How To Boost Your Nutrition With Mushrooms
Before you forage, learn about nutritional mushrooms!
It’s foraging season, so it’s the perfect time to learn about the health benefits of cooking with mushrooms. Did you know there are nearly 2,000 species of edible and medicinal mushrooms in the world? Let’s learn about the nutritional benefits of mushrooms and boost your nutrition with mushrooms!
“Plants are all about symbiosis,” said filmmaker Louie Schwartzberg on a recent podcast episode. “Maybe the mushrooms are telling us a grand story.”

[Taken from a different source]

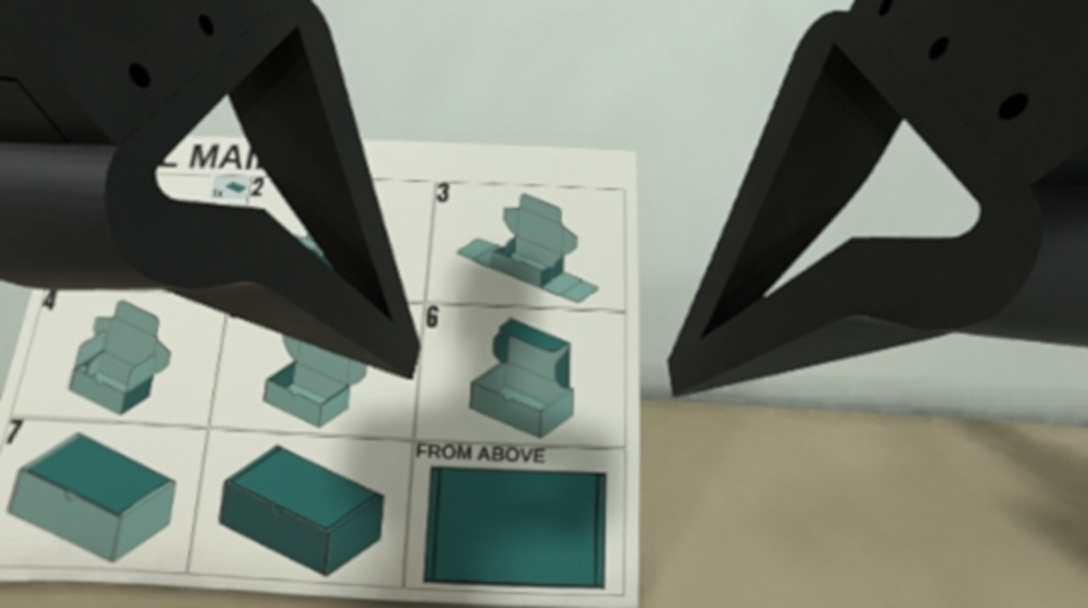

Mushrooms are adaptogens, which means that they help the body balance physiological processes. There are a myriad of benefits of eating mushrooms. They are especially helpful for combating fatigue, balancing the mind, sharpening the wit, and promoting overall wellness.
Cooking is one way to eat mushrooms. You may have had them on a burger or as part of a vegetable hash. But you can also drink them by mixing powdered mushrooms with non-dairy milk and sweetener to create a healing elixir.
Eating medicinal mushrooms is a less common practice, simply because identifying and harvesting medicinal mushrooms can be a challenge for people who’ve never done it before. But indigenous cultures have been consuming medicinal mushrooms for thousands of years, and the benefits are clear.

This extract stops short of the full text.